Business Case: Attribution 2.0
Online marketing: Allocating online budgets optimally via Attribution 2.0
There are lots of possibilities when it comes to creating a budget – even in the world of online marketing. The question often arises whether the chosen online marketing channel (SEO, affiliate, SEM, etc.) produces the desired result, such as more clicks, more subscriptions, or more sales. No one wants to throw money down the drain. An attribution model is a statistical way to reliably assign an outcome to one of many possible causes. With Attribution 2.0 we have developed a model that lets companies allocate their marketing budgets optimally – that is, based on causality – to the channels that are proven to perform well. This way, marketing managers always know how to best spend their budget.
Creating a statistical attribution model requires so-called customer journey data. This is detailed data about customers’ different contact points when visiting a website, and includes customer activity starting from where they enter the site all the way to their completed purchases. Ideally, this data is enriched with off-site contacts (customer contact points outside of your own website, such as banner ads that didn’t get clicked on) and with shopping cart, CRM and other external data. The first step consists of selecting relevant attributes. The amount of data is often huge, and there is a lot of background noise in the bits and bytes. This means that really relevant data is few and far between. Considerable experience is therefore needed to pick out the most relevant data. It is not uncommon for tracking artifacts to distort the data. Such problems must be identified and resolved before beginning the actual analysis.

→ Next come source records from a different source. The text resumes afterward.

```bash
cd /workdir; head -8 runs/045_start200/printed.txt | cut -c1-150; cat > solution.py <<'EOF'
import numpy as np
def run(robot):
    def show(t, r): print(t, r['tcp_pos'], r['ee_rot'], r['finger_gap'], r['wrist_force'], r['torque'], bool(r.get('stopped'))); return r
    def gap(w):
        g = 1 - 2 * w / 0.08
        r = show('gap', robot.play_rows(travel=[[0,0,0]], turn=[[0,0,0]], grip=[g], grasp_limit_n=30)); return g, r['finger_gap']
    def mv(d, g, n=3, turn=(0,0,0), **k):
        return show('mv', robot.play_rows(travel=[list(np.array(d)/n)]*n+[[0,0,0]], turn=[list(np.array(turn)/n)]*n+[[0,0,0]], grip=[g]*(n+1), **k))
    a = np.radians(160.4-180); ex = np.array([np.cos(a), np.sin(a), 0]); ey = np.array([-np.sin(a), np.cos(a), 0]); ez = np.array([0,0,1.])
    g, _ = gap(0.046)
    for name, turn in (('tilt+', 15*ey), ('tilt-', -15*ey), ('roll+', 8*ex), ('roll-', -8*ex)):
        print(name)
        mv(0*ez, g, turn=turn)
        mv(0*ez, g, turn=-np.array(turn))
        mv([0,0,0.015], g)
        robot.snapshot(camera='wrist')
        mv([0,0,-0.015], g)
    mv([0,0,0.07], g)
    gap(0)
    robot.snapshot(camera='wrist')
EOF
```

After the data has been properly prepared and validated, our Attribution 2.0 statistical model is now put into action. The model has a challenging task: It aims to understand the purchase process and identify the so-called conversion drivers. The model employs a data-driven approach. This involves comparing unsuccessful and successful customer journeys in order to identify which factors help increase conversion (leading, for example, to a completed purchase or a newsletter subscription) and which factors hinder conversion. Unlike well-known heuristics such as Single Source Attribution or Fractional Attribution, this procedure is statistically sound and fair. Both are important because the attribution model determines how large marketing budgets are regularly allocated. Such decisions should be based on facts and not gut feelings. The procedure also isn’t a black box. In fact, quite the opposite is true: Many of the rules identified by Attribution 2.0 are consistent with the experience of marketing experts. Our model has repeatedly earned the confidence of marketing managers, because its validity can be objectively measured and quantified.
The last step involves automating the attribution modeling and implementing it in the company’s or the tracking provider’s system. In addition to its use for online channels, Attribution 2.0 can also integrate offline contacts compiled from traditional media such as TV and catalog advertising. Overall, Attribution 2.0 enables companies to allocate their budget in the most effective way, to achieve cost savings by identifying unprofitable channels, and to assess new partners or campaigns faster. The attribution model is also flexible and can be further refined at any time, and thus grows as business requirements and needs increase.